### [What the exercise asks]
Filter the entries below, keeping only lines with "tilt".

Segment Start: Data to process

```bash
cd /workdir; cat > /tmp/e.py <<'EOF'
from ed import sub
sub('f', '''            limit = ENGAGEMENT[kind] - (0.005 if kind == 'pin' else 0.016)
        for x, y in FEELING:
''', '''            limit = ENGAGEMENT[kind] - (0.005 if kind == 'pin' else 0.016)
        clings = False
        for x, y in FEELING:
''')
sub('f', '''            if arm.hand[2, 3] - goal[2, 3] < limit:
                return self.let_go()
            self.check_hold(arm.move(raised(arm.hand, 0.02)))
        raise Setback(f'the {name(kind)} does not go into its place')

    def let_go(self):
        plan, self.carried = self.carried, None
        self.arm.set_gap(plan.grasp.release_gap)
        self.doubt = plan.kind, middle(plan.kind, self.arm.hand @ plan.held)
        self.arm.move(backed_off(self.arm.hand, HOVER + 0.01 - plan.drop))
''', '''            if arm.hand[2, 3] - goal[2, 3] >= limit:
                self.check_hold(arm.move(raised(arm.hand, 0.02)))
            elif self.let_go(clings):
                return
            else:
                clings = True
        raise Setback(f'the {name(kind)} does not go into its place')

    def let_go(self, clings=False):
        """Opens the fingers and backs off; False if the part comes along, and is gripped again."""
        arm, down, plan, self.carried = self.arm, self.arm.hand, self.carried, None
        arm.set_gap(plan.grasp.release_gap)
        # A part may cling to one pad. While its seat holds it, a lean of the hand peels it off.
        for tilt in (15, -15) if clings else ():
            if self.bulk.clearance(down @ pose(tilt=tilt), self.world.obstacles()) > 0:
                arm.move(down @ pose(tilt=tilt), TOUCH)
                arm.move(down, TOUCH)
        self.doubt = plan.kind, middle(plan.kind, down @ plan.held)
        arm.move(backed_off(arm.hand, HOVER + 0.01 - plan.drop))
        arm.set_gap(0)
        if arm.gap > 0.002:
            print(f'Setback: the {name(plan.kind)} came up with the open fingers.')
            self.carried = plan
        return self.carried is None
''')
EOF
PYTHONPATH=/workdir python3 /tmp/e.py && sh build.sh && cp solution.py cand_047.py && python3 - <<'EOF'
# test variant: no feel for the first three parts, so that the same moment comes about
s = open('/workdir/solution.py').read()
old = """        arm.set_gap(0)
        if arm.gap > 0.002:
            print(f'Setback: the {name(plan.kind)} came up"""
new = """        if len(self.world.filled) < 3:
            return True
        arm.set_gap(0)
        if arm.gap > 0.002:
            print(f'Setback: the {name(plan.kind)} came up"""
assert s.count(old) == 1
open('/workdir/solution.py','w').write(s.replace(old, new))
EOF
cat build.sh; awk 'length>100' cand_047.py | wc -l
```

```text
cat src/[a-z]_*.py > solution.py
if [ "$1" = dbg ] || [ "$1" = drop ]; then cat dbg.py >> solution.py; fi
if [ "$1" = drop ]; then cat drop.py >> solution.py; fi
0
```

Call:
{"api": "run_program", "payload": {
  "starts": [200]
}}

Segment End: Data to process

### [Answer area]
        for tilt in (15, -15) if clings else ():
            if self.bulk.clearance(down @ pose(tilt=tilt), self.world.obstacles()) > 0:
                arm.move(down @ pose(tilt=tilt), TOUCH)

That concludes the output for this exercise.